My PICC line does not work so it's got to come out and a new one fitted. Have a cánula for my treatment. My haemoglobin levels are low so may need a blood transfusion.That will explain why I'm out of breath and light headed.

HauntedDishcloth · 26/02/2021 12:28

@thereisonlyoneofmeere I spent about 3 decades not wanting to be alive but too cowardly to do anything about it because of being an only child & what it'd do to my parents. I then got on the right meds, had the right kind of therapy & now am merely ambivalent! I also have my kids now which I had due to my decision-making strategy for tricky decisions: if it's reasonable, do the thing otherwise you might be sitting there later when it's too late, thinking "What if I'd done it? I should have done it" etc. I think there's a twee saying about only regretting the things you've done, rather than the things you didn't.

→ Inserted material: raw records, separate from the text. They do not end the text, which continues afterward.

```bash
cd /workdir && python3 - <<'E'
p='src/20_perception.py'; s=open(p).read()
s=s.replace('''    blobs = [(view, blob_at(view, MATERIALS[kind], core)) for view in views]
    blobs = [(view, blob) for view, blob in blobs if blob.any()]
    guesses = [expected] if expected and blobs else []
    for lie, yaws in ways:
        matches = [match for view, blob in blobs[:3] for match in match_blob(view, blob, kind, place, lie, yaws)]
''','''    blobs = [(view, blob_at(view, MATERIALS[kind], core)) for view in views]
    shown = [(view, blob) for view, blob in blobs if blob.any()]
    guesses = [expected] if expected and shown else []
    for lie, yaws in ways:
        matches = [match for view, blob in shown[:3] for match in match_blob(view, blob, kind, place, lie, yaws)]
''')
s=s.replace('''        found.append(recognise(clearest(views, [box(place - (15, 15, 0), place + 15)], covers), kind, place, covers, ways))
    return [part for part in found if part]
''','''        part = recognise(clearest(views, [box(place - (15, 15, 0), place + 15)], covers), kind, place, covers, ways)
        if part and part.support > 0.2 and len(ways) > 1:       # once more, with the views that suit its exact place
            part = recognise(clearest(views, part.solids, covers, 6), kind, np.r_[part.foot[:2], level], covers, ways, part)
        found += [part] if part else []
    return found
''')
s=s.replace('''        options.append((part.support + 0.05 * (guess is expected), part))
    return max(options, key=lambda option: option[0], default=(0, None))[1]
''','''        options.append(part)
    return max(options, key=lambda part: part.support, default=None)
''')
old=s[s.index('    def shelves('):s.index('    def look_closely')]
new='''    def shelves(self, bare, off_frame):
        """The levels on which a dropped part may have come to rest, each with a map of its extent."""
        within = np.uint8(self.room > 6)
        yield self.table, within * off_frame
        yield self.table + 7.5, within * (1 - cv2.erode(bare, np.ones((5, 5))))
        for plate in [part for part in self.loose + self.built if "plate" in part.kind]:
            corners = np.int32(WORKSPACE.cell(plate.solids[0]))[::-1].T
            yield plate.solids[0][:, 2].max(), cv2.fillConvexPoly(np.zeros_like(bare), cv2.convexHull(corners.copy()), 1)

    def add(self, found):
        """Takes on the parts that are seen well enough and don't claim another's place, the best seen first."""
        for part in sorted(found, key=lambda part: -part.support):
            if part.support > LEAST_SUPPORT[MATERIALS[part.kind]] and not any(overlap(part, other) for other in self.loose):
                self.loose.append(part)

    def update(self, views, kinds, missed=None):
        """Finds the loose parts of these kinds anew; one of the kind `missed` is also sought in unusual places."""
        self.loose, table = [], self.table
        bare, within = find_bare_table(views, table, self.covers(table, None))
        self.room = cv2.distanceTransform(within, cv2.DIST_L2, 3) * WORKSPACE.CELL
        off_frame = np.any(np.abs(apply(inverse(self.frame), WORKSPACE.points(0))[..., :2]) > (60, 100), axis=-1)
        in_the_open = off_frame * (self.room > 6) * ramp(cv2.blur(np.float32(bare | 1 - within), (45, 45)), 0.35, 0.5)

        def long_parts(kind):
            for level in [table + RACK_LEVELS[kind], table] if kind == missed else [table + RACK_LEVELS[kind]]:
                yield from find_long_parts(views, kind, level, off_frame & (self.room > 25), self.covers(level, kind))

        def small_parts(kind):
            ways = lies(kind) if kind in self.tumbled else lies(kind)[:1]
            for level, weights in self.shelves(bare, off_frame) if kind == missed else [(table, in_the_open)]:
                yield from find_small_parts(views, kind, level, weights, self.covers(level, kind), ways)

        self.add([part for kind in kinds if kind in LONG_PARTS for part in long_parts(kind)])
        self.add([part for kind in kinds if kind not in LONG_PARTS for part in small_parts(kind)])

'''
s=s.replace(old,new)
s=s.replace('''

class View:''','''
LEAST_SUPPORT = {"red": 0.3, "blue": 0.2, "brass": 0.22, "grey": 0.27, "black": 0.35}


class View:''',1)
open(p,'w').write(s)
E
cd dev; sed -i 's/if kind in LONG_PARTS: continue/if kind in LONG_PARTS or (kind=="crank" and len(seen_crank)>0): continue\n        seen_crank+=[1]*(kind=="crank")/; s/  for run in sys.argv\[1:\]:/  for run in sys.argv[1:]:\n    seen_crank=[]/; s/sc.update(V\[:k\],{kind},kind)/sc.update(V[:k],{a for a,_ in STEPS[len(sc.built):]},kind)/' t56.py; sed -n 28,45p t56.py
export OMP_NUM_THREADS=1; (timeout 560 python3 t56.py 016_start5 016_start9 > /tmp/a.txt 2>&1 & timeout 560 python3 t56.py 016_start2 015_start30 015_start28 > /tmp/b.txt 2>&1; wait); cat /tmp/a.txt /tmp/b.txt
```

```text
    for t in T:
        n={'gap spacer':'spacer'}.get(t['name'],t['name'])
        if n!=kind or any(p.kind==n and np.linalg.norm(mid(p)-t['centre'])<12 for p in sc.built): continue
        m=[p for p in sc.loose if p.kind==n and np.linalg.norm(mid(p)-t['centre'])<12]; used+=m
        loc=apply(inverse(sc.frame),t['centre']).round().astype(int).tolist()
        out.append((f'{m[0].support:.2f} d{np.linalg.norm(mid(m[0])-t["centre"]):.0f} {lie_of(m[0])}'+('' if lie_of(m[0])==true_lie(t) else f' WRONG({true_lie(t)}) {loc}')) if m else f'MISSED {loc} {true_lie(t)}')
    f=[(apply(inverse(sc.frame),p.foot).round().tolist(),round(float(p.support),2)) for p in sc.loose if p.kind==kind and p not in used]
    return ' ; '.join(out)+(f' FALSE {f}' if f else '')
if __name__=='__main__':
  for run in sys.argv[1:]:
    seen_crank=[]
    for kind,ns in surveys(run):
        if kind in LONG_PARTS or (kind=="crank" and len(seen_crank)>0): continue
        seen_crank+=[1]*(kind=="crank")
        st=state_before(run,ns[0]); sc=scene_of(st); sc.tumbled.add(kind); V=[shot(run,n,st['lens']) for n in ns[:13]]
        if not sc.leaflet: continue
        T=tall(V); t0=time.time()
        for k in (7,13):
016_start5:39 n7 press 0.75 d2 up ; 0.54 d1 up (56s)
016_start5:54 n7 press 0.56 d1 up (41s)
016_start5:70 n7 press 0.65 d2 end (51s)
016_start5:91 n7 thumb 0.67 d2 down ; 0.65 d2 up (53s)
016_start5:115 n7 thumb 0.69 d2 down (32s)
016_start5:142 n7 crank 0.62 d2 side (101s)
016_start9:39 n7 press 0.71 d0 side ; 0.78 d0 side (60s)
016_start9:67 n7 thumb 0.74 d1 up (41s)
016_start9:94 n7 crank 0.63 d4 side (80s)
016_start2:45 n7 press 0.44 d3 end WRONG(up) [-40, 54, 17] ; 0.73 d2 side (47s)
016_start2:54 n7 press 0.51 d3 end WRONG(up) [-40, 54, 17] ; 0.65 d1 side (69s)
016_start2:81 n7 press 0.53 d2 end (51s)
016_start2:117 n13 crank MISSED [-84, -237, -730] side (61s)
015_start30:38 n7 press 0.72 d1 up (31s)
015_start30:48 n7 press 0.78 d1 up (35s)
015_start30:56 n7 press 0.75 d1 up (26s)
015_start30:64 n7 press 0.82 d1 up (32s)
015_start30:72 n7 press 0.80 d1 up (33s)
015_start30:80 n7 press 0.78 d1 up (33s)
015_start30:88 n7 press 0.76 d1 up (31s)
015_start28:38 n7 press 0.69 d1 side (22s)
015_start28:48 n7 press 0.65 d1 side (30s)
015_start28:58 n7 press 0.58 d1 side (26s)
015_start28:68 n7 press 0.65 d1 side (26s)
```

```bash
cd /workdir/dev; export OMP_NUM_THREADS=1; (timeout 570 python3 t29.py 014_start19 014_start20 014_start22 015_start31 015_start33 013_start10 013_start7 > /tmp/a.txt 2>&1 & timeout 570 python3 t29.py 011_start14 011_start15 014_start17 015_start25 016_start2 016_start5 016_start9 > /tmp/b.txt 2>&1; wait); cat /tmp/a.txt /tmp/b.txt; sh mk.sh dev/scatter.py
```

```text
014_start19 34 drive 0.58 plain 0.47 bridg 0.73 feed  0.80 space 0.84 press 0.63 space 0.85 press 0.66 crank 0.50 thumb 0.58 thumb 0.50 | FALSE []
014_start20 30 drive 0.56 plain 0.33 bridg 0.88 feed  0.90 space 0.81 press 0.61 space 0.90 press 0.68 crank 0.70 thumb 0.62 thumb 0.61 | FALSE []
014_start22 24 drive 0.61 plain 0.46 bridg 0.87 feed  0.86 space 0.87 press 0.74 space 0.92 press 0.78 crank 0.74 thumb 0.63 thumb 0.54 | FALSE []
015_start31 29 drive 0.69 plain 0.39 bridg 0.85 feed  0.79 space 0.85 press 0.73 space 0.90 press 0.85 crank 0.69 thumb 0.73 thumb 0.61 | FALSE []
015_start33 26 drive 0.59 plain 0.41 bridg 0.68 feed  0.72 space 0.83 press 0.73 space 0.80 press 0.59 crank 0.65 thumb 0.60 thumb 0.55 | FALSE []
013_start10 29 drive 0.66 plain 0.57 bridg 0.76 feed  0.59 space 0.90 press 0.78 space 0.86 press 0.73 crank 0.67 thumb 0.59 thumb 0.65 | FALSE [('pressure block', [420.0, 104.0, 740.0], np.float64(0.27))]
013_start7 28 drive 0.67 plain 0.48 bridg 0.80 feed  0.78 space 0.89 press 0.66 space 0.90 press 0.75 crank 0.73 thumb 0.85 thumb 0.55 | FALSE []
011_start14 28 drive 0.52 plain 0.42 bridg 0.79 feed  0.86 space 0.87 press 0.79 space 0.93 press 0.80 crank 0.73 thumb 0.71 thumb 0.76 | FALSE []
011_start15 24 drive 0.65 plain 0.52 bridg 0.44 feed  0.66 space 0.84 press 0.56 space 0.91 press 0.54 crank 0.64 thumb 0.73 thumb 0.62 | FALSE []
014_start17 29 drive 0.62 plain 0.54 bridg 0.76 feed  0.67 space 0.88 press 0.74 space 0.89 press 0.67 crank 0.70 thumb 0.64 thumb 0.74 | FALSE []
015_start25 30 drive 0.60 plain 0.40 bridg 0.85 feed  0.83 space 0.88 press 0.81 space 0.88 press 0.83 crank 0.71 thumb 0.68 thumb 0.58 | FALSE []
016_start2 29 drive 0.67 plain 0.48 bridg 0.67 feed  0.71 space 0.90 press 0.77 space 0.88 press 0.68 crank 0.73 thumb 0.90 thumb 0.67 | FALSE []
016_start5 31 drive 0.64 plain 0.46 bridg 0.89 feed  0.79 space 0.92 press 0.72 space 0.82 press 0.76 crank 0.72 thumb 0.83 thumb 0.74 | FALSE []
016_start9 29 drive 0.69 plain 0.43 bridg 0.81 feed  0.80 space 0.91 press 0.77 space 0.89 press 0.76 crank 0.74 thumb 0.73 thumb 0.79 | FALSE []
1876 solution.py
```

Is there anything you could plan to do afterwards if you did go ahead? Learning something, creating something, growing things, volunteering, visiting places? Staying in pet-friendly places with your dog by the sea or other wonderful landscapes this country has to offer? Travel even, if we can. There are companies that arrange travel for people with medical needs.

I mentioned taking meds - have you ever taken anti-depressants? I was against them for so long despite people seemingly evangelising about them. When I finally took them I actually began to enjoy the odd thing & feel content. Just saying this because if you had the surgery & still felt flat about living, it could be an option. Or they might help you go through it. But if you do, go to a psychiatrist not GP, as there are loads of different types for different needs.

Noidea2114 · 26/02/2021 13:35

Yesterday I went for a bone scan. It's nearly an hour to get there. Appt at 12.20pm he couldn't get the cannula in for the dye. It was on the 4th go he did it.
So now my arm is badley bruised. Had to wait around for 3 hours as it wasn't worth coming home.
I wore a slip on pair of shoes which I've worn lots of times with no problems. But this time they have rubbed the back of my heels.
Today I can't lift with my arm it's black and blue. Can't go for a walk as my heels hurt.
Every time I need bloods etc they can't get a good vein.
That's my moan for the day.

quinin · 26/02/2021 14:52

Hello, i just wanted to introduce myself too. I'm 44 and have been diagnosed with stomach cancer today. I have two DC's 4 & 8. I'm all over the place, crying then feeling numb. Im having a PET scan next week so should know more then before starting chemotherapy.

I'm really not sure when to tell my children. Does anyone have any advise?

MrsPnut · 26/02/2021 14:58

@quinin Welcome to the thread no-one wants to join. Pull up a chair and let us support you. I don't have any advice on telling children because mine are a lot older but @HumphreysCorner (I think) has a blog and she wrote about it.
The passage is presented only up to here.